6. Maintained its own Java VM for years, slightly incompatible with Sun's.
7. Released C#, to compete with Java.
8. Opposed open document formats.
9. Released it's own API to compete with both CUDA and OpenCL.
10. Has had the least standard compliant web browser for years.
Those are only the cases I know about, but yeah... Sure... Judging from their track record, they'll adopt these web APIs right away... Microsoft loves interoperability...
HTML 5 apps can be first-class apps on the phone with icons and everything, and don't require bundling and placing in the app store, eh?
No, didn't think so.
GCHQ Quantum Insert installed. If only our tongues were made of glass, how much more careful we would be when we speak
Yes, Apple's excellent HTML 5 support enables web apps to simply install an icon on the iPhone home screen and behave like real apps.
Oh, wait...
GCHQ Quantum Insert installed. If only our tongues were made of glass, how much more careful we would be when we speak
They can have icons and everything, and can be launched right from your home screen.
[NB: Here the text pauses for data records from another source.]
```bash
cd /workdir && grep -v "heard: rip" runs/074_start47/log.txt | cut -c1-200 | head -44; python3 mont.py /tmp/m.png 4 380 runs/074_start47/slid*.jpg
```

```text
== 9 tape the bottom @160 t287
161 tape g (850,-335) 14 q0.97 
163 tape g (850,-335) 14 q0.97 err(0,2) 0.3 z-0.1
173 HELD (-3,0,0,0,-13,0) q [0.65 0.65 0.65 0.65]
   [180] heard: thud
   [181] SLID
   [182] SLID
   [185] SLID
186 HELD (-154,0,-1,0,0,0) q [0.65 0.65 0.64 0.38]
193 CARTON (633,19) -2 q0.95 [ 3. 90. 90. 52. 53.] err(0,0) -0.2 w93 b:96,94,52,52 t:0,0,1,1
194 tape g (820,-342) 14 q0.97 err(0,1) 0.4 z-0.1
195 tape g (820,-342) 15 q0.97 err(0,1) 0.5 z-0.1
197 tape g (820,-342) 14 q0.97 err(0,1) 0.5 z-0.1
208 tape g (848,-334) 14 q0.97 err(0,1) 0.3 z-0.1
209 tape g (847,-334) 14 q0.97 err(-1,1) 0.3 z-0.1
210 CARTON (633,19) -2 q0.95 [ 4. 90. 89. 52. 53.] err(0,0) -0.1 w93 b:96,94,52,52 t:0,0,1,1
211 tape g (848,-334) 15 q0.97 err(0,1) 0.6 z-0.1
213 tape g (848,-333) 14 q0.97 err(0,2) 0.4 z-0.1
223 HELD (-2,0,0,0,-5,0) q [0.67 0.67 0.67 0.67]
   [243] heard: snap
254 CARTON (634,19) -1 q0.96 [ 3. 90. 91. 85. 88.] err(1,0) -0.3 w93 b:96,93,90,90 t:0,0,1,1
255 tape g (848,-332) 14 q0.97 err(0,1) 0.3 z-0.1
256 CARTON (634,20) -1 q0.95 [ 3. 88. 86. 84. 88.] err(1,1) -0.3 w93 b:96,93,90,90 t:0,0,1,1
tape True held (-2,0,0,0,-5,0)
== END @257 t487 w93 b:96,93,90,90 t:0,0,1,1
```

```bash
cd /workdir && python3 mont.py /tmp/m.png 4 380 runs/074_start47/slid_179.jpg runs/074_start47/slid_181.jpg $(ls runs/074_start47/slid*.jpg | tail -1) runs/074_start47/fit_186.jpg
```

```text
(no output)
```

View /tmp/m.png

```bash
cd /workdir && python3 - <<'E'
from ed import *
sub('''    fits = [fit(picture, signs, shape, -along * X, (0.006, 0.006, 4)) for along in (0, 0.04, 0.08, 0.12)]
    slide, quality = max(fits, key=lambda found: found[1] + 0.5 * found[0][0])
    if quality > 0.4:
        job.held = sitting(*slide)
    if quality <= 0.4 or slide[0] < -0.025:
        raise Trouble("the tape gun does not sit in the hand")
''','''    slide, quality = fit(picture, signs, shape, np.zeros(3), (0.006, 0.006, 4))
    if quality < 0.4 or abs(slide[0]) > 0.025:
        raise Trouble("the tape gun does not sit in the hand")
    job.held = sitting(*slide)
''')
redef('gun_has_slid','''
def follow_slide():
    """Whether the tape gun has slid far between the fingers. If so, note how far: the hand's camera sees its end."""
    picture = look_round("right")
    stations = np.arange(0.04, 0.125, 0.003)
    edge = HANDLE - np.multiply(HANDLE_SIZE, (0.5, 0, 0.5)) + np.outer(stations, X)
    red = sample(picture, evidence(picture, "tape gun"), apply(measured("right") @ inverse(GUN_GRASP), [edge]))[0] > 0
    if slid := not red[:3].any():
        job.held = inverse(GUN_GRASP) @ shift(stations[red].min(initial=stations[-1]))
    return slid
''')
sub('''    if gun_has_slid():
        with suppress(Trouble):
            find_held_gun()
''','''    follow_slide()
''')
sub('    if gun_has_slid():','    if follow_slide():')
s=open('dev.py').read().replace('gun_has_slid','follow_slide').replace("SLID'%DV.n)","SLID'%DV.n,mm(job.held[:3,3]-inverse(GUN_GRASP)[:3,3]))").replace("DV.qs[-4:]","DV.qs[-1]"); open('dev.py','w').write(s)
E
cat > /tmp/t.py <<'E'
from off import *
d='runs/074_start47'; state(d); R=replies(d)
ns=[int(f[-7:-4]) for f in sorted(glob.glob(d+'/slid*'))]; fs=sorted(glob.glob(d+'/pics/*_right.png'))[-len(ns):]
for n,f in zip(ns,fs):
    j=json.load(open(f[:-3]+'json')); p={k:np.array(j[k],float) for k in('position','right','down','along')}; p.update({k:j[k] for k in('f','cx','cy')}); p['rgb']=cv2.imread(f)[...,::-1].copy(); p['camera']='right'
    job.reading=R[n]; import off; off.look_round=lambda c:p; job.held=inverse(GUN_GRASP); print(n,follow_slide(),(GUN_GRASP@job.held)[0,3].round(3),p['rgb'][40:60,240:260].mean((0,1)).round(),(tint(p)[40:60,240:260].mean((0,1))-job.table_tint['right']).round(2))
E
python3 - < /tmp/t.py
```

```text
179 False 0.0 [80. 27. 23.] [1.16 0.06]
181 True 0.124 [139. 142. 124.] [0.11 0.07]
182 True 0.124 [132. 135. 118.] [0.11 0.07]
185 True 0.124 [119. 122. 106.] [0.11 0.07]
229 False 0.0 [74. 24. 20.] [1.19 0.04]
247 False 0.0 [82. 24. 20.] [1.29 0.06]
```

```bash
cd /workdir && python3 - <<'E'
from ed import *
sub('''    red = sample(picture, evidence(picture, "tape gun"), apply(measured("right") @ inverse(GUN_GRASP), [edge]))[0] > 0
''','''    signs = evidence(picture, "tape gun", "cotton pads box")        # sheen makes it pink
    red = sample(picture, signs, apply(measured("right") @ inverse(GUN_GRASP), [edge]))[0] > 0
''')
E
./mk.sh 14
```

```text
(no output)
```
There's currently a speed discrepancy between apps launched this way and the exact same app navigated to from within Safari due to an older version of Webkit being used from the home-screen-launched version, due to security and sandboxing complexity (the new version is faster, but would create a security problem without a proper sandbox), but this is being fixed in iOS5.
And no, you don't have to have them bundled with the phone, or get them through the App Store.
So you "didn't thin so" because you didn;t actually do any research on the topic. Classic slashdot.